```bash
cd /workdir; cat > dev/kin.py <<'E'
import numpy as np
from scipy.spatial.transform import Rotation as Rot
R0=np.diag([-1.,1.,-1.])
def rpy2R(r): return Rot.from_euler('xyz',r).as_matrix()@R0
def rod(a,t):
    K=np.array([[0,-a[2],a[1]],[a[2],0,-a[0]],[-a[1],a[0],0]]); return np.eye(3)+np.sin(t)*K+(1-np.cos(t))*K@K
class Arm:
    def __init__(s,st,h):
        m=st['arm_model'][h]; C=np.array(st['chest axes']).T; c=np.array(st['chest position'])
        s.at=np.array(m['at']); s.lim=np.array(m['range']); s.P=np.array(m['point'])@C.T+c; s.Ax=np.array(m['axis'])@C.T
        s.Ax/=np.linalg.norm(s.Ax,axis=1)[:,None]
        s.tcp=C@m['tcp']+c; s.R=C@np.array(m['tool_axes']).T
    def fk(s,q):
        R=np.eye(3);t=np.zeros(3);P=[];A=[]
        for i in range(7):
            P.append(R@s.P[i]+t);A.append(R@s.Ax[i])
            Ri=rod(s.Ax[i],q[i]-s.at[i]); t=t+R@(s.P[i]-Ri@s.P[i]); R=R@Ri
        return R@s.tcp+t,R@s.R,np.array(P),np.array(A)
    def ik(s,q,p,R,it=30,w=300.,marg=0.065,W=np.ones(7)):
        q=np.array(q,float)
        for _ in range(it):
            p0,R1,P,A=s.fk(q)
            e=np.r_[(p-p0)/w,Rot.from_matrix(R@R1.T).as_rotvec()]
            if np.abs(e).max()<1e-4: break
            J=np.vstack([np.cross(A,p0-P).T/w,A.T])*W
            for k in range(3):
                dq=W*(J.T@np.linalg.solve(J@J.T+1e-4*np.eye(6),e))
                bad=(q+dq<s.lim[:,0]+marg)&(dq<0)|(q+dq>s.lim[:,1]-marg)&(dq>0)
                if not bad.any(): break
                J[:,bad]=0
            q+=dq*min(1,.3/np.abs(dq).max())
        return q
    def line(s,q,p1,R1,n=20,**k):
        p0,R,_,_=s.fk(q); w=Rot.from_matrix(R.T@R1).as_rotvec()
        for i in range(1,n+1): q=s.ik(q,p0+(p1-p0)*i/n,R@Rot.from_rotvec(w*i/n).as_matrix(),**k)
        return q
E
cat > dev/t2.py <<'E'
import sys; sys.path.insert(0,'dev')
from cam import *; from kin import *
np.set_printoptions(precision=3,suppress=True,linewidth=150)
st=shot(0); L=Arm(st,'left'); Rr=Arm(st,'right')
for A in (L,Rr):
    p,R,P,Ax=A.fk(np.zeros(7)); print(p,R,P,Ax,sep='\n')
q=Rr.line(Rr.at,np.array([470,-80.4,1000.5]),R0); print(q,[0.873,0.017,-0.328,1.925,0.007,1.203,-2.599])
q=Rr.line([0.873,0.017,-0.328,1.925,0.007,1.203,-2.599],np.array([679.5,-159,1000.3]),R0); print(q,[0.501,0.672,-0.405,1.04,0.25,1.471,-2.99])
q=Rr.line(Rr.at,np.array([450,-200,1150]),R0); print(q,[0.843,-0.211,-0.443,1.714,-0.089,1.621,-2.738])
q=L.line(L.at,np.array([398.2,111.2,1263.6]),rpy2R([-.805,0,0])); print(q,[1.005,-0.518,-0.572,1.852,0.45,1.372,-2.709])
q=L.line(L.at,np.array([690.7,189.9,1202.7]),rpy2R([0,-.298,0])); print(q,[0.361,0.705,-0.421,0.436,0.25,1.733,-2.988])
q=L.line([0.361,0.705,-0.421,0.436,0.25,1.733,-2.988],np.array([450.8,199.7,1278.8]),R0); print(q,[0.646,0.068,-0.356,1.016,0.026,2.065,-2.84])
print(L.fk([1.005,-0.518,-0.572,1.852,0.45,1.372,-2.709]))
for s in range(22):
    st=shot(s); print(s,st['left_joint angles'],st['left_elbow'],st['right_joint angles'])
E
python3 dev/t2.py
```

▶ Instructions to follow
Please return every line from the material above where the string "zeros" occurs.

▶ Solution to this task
        R=np.eye(3);t=np.zeros(3);P=[];A=[]
    p,R,P,Ax=A.fk(np.zeros(7)); print(p,R,P,Ax,sep='\n')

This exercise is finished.